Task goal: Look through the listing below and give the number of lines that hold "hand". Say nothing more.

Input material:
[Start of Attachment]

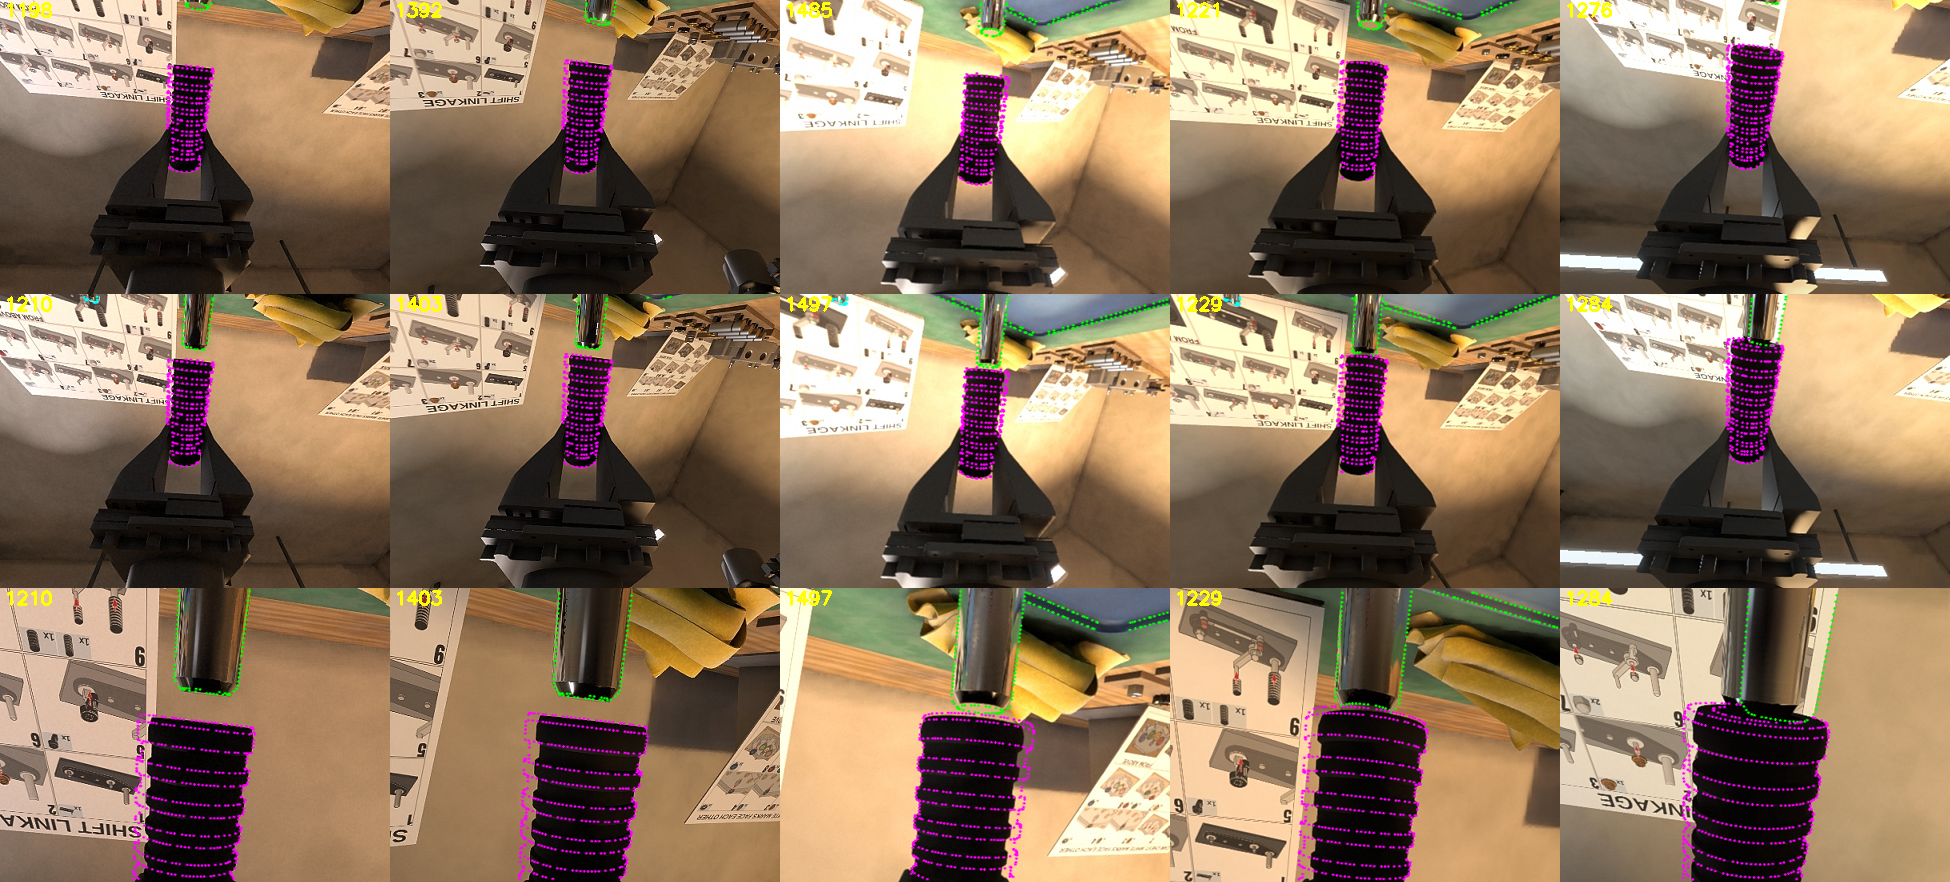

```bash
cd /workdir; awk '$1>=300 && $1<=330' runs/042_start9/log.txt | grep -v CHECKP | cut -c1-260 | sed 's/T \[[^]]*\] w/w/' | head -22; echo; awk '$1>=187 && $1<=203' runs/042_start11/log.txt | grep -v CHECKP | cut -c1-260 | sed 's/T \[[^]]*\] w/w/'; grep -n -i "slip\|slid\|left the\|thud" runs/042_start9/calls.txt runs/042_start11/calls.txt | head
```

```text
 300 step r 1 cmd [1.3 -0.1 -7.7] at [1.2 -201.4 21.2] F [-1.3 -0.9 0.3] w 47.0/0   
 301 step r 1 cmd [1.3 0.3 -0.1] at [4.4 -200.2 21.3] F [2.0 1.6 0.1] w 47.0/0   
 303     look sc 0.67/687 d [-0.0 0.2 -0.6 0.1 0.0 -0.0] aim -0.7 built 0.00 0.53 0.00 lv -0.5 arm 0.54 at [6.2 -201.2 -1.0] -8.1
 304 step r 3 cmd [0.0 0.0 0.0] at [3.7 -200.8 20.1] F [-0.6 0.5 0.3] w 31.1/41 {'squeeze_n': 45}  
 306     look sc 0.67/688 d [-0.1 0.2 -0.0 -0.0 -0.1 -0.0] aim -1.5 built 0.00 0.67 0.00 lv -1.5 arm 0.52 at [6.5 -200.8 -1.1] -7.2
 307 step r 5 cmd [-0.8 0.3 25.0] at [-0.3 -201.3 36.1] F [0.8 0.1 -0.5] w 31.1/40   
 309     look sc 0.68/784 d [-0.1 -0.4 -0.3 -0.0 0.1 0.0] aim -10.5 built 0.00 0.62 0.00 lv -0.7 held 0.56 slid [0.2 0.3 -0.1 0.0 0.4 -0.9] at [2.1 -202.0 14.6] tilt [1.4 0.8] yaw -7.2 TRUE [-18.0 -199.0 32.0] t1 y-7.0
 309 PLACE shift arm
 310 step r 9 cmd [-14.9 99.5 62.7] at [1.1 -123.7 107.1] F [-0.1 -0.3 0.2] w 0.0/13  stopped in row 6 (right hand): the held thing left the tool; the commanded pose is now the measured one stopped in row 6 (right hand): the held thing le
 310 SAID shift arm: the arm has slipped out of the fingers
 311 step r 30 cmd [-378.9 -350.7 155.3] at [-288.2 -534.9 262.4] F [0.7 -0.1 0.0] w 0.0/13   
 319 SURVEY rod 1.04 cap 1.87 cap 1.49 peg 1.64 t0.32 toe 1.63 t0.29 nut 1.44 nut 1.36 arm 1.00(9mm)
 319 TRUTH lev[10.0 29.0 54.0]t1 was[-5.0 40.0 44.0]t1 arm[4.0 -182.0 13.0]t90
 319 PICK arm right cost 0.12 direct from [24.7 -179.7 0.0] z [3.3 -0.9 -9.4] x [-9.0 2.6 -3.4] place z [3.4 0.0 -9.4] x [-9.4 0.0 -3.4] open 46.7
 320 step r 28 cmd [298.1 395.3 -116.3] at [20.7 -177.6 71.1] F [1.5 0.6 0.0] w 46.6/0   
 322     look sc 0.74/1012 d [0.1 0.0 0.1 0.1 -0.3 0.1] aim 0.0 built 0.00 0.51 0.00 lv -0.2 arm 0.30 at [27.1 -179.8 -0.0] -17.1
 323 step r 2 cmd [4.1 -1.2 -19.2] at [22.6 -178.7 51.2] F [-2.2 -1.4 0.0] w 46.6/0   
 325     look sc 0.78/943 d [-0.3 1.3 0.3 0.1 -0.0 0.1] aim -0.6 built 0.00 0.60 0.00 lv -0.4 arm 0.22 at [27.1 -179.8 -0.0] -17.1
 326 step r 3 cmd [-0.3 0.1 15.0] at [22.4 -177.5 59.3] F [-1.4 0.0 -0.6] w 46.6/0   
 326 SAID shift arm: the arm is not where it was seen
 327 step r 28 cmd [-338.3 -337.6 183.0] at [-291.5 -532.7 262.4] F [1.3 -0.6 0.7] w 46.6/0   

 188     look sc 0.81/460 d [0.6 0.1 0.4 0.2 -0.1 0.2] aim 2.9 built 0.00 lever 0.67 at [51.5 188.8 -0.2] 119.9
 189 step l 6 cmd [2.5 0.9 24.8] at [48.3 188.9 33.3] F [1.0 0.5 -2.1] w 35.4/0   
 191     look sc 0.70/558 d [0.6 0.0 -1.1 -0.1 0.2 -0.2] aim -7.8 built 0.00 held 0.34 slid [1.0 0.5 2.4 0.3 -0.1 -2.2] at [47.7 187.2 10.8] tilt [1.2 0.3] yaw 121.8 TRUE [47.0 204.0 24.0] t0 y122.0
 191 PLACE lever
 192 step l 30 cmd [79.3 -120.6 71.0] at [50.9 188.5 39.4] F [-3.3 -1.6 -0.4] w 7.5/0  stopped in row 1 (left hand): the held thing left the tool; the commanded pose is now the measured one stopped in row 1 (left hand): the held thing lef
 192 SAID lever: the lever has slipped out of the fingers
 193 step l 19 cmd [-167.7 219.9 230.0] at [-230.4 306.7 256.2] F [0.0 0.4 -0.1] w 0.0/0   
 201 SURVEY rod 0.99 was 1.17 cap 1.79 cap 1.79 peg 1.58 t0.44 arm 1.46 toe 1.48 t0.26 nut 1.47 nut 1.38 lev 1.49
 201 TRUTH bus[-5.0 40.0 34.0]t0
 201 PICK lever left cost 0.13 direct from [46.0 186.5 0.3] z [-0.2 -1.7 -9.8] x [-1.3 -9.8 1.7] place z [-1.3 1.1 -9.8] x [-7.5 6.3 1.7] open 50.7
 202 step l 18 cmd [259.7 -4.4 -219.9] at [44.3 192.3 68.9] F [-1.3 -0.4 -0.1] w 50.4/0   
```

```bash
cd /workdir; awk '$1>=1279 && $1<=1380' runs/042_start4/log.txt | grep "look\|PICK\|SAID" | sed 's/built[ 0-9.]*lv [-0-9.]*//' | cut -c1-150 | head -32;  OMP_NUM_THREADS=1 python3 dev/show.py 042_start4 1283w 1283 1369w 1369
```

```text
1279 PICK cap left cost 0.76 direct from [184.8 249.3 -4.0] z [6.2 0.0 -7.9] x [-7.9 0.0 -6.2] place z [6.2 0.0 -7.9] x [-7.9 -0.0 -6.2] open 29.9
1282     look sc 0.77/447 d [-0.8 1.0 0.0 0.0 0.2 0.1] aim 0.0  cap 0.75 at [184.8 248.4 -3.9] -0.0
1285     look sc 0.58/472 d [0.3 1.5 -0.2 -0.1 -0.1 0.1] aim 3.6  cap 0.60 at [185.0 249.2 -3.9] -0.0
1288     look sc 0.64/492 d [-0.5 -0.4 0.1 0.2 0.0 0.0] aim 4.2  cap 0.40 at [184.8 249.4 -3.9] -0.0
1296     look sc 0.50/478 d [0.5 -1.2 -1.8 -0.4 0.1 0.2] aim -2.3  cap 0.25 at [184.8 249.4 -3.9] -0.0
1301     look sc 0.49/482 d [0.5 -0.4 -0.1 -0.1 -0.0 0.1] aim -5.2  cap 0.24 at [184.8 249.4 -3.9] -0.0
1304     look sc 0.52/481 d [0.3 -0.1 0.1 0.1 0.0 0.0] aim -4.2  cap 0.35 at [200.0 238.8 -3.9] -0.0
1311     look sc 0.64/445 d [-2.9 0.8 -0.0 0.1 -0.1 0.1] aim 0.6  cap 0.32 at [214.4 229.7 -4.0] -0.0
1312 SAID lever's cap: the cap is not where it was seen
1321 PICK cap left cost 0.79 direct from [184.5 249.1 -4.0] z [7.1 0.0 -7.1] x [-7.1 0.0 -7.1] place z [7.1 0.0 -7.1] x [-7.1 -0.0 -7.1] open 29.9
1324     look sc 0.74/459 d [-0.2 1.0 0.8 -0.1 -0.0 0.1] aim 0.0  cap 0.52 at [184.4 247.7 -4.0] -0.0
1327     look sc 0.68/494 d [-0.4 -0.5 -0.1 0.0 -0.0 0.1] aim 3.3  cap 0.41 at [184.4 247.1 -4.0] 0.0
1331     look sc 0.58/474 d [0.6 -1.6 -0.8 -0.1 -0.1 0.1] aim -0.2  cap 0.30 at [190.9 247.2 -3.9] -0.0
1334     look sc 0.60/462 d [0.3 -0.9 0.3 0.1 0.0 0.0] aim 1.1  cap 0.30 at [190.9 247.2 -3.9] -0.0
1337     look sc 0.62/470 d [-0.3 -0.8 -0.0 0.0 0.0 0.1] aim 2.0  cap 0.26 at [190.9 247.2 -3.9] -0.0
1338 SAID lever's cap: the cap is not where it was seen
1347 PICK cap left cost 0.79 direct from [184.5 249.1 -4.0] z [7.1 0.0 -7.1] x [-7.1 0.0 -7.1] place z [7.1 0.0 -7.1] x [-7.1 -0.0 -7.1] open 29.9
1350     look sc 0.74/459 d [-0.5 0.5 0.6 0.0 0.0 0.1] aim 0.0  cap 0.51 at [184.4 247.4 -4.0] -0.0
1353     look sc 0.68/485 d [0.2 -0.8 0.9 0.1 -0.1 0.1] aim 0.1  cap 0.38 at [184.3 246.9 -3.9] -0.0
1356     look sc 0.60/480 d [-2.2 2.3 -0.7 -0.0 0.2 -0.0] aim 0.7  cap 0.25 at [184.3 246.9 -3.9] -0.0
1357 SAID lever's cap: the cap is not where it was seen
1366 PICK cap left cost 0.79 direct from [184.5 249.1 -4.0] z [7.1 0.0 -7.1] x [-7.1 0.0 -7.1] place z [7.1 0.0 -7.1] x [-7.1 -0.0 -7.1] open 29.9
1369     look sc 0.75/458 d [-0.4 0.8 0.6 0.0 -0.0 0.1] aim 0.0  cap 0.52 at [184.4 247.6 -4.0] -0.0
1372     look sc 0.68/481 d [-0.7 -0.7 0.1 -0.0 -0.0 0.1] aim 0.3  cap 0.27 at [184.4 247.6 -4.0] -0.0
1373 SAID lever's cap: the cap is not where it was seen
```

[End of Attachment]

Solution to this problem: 2